Monday, May 11, 2009

zoning and other restrictions put a brake on competitive forces and keep housing prices up

TO BE FILED: From Slate:

Slate Magazine
everyday economics

Is Housing Too Expensive? Blame the Government

Maybe zoning laws are causing the real-estate bubble.

By Steven E. Landsburg

Elementary economics tells you that in a competitive environment, the price of a new house should equal:

the price of land + construction costs + a reasonable profit for the developer

But in most cities, that sum is not even close to what buyers are paying.

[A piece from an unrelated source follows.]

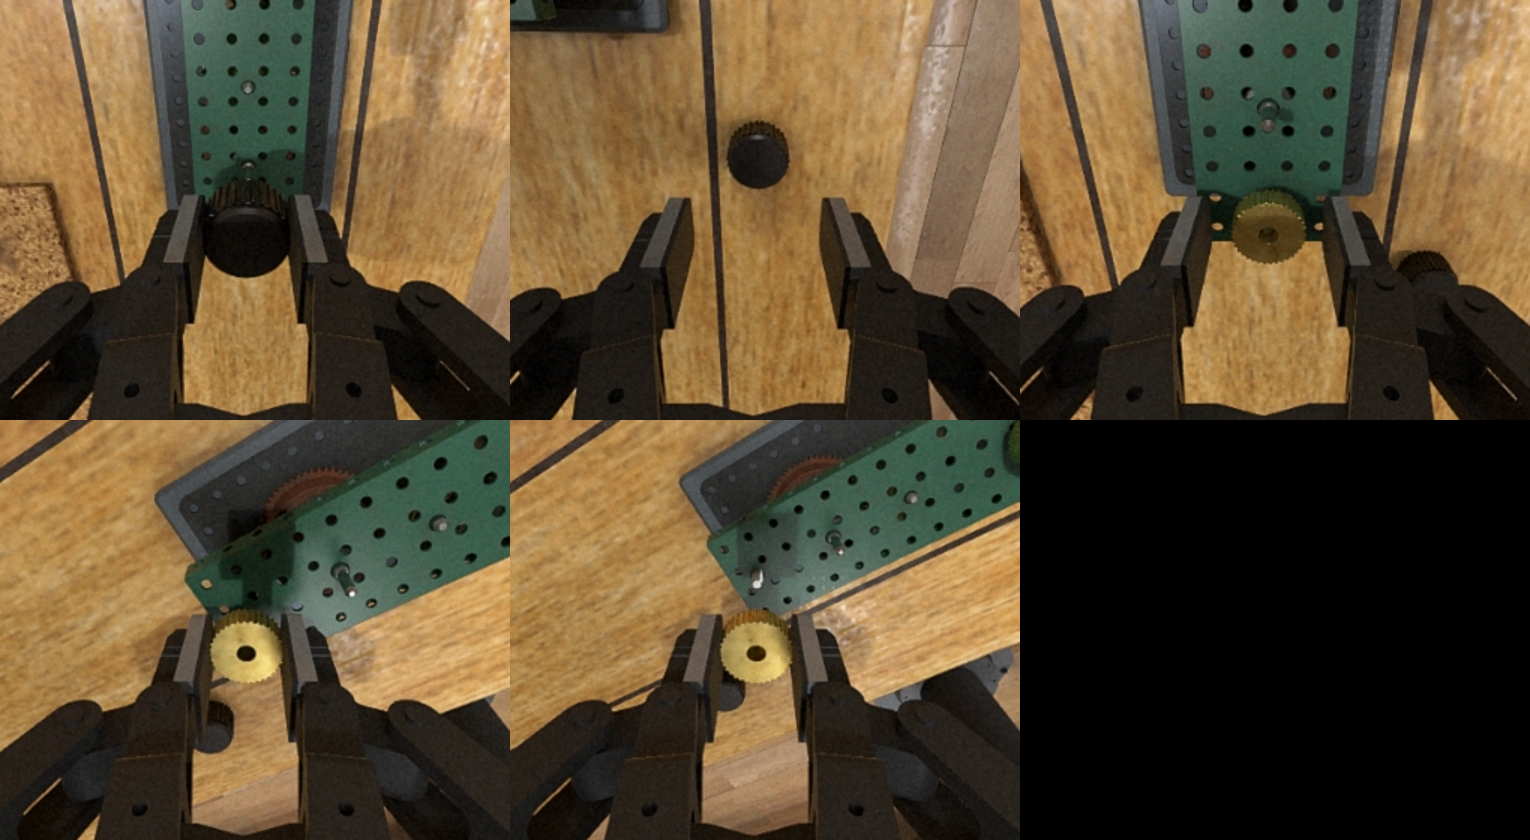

Take Dallas, for example. If you live in central Dallas, and if you could magically add a quarter of an acre to your lot size, you'd add (on average) about $2,200 to the value of your house. (We know this from comparisons of similar houses on different-sized lots.) Do the same in central Philadelphia, and your house value increases by $8,400; in central Houston, it's more like $17,600. In that sense, central Dallas land is just about the cheapest urban land you can find in this country. Among large cities, only Atlanta, Boston, and St. Louis rank lower. In theory, that should be great news for Dallas housing prices. But it's not. A house that costs $100,000 to build typically sells for $140,000 in Dallas, maybe $120,000 in Houston, and under $90,000 in Philadelphia.

Aha! say the commentators. Housing prices must be driven by something other than fundamentals. Speculators, of either the rational or the irrational variety, are the obvious culprits.

Here's what's wrong with that analysis: Housing prices have to make sense on both the demand side and the supply side. No matter what you do or don't believe about the ability of crazed demanders to bid up prices, you still have to explain why competitive suppliers don't bid those prices right back down. In other words, if the housing market is so tight that builders are making a fortune, they ought to be flooding the market with new houses—and driving down prices.

In fact, buyers' behavior is relatively easy to explain. Most of the recent explosion in housing prices has been in cities like San Francisco and Santa Barbara—in other words, in really nice places to live. It's not unreasonable to believe that, as Americans grow richer, and as technology makes us more mobile, more and more of us want to move to California. And it's not unreasonable to expect that this trend will continue, so that even a very expensive house in the Bay Area can look like a good investment.

The great mystery is on the supply side. Instead of the traditional formula "housing price equals land price + construction costs + reasonable profit," we seem to be seeing something more like "housing price equals land price + constructions costs plus reasonable profit + mystery component." And, most interestingly, the mystery component varies a lot from city to city.

Even in cities like San Francisco, where there's little room to build and land is consequently dear (on the order of $85,000 per quarter acre, compared with $2,200 for Dallas), you can't use land prices to explain away housing prices. The mystery component in San Francisco housing—that is, the amount left over when you subtract land prices and construction costs from house prices—is the highest in the country.

Edward Glaeser of Harvard and Joe Gyourko of the University of Pennsylvania have computed these mystery components for about two dozen American cities. They speculate that the mystery component is essentially a "zoning tax." That is, zoning and other restrictions put a brake on competitive forces and keep housing prices up. (Read one of their papers here.)

When you buy a house, you're not just paying for the land and construction costs; you're also paying for a building permit and other costs of compliance. You've got to get the permits, pass the zoning and historic preservation boards, ace the environmental impact statement, win over the neighborhood commission, etc. If Glaeser and Gyourko are right, that's the mystery component right there.

It's hard to test this theory directly, because it's hard to get good measures of compliance costs in various cities. But Glaeser and Gyourko did the next best thing: They measured a part of the compliance costs, namely the average length of time for a permit to be granted.

If the theory is correct, that length of time should be a good but imperfect predictor of the mystery component in housing prices. The data largely support this theory. About half of all cities are rated 2 (on a scale of 1 to 5) in terms of how long it takes to get a permit; these are, without exception, the cities with the lowest mystery component in housing prices. Cities rated 3, 4, and 5 all have higher mystery components. (A bit disconcertingly, so do the three cities—Minneapolis, Chicago, and Anaheim—that are rated 1. Peculiar as these exceptions are, there are at least only three of them, and we should expect some anomalies given that Glaeser and Gyourko's measure of zoning costs is rather crude.) You can talk all you want about crazed speculators and bubbles in housing prices, but you still have to explain why competitive forces don't bring prices right back down. According to Glaeser and Gyourko, it's ever-expanding zoning laws that get in the way. If you want to lower prices, that's the bubble you've got to burst.